PAGI yang hening mendadak riuh pada Rabu, 26 Juni lalu. Tiga box plastik berisi 40 pipa paralon tertinggal di kargo Lion Air. “Isinya burung Kacer,” kata Nabil, pengirim barang, kepada petugas security Bandara Sultan Iskandar Muda sambil ia memperlihatkan seekor Kacer.
Menjelang pemberangkatan subuh itu, box sudah tak lagi bisa dimasukkan ke Lion Air.
“Jadi pengiriman dialihkan ke siang hari,” kata petugas security Bandara Internasional SIM kepada acehkita.com, pada Senin (18/9).

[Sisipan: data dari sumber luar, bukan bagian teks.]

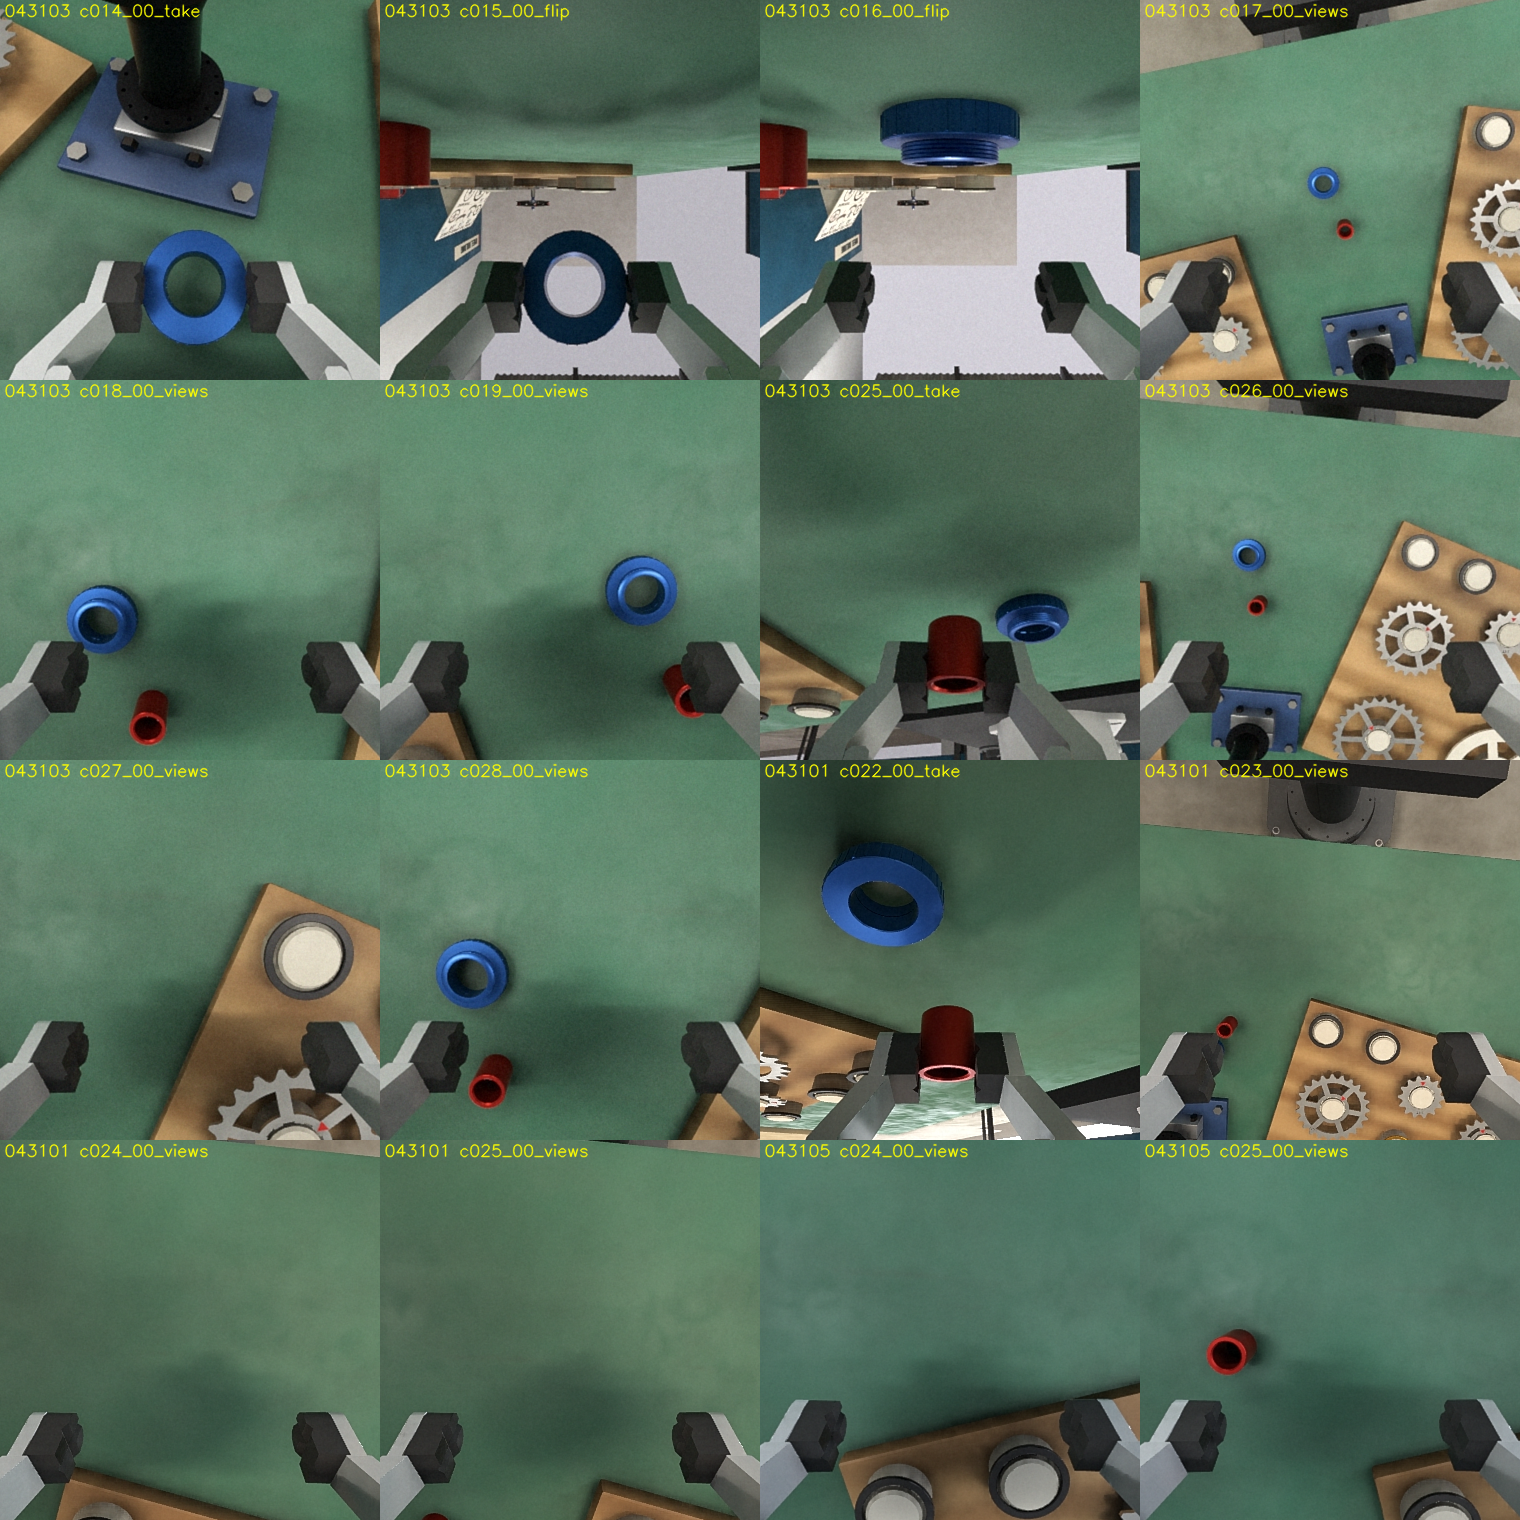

Ia enggan dituliskan namanya.
Waktu mendekati pukul 09.00 pagi. Cuaca yang terik membuat 40 ekor burung bersiul. Tapi, siulannya kini tak lagi indah. Lebih menyurupai jeritan kepanasan. “Pas burung menjerit terus, saya mulai curiga. Suaranya kok mirip Murai,” cerita petugas itu. Lantas, ia membongkar box yang bertujuan Jawa Tengah tersebut.
“Isinya 36 ekor Murai. Ada pemalsuan dokumen. Pengiriman atas nama Kacer, tapi burungnya Murai Batu.”
Anggota Polisi Hutan (Polhut) Balai Konservasi Sumber Daya Alam (BKSDA) Bandara SIM, kepada acehkita.com menyebutkan, kasus tersebut bukanlah penggagalan pertama. Maret lalu, tim security bandara juga mengamankan penyelundupan Murai Batu.
“Ada oknum petugas setempat yang bermain, menyelundupkan satwa liar tersebut,” ujar petugas BKSDA tersebut, Sabtu (17/9). Ia juga enggan dituliskan namanya.
Modus penyelundupan, sebut ia, dilakukan dengan mengatasnamakan burung Kacer. “Rata-rata pas kami lihat surat saat pemiksaan, semua burung Kacer yang dibawa ke Pulau Jawa dengan alasan untuk membasmi hama ulat. Karena waktu itu di Jawa lagi banyaknya penyakit Ulat Bulu,” kata petugas security.
Berdasarkan kouta yang diberikan oleh Badan Perlindungan Hutan dan Konservasi Alam, hanya 55 Murai yang bisa dikeluarkan dari Aceh. Per orang, hanya mendapatkan izin untuk membawa paling banyak dua ekor Murai. “Syaratnya fotokopi kartu penduduk, dan fotokopi tiket pesawat,” lanjut petugas konservasi tersebut.
Selain syarat tersebut, para wisatawan juga harus melampirkan Surat Angkut Tumbuhan dan Satwa Dalam Negeri (SATSDN), yang dikeluarkan oleh BKSDA, dan surat izin kesehatan hewan dari Badan Karantina Pertanian Wilayah Kerja Bandara SIM.
Tapi, Murai yang diselundupkan Nabil, hanya melampirkan surat kesehatan hewan dari pihak Karantina. “Karantina tidak bisa menerbitkan surat kesehatan hewan tanpa SATSDN dari KSDA,” sebut petugas tersebut. Ia menuding, ada kelalaian, bahkan pihak karantina ikut bermain pada bisnis ilegal ini. “Padahal apa sulitnya mungurus surat di kita.”
Kepala Karantina Bandara SIM, Indrayati, yang dijumpai acehkita.com di kantornya, Minggu (18/9), membantah perihal kelalaian tersebut. “Saya terus-terang selalu periksa, sesuai dengan poksi kita, yaitu memeriksa hewan bawaan untuk mencegah keluar masuknya hama penyakit hewan dan tumbuhan. Kita berdiri sesuai poksi karantina,” katanya.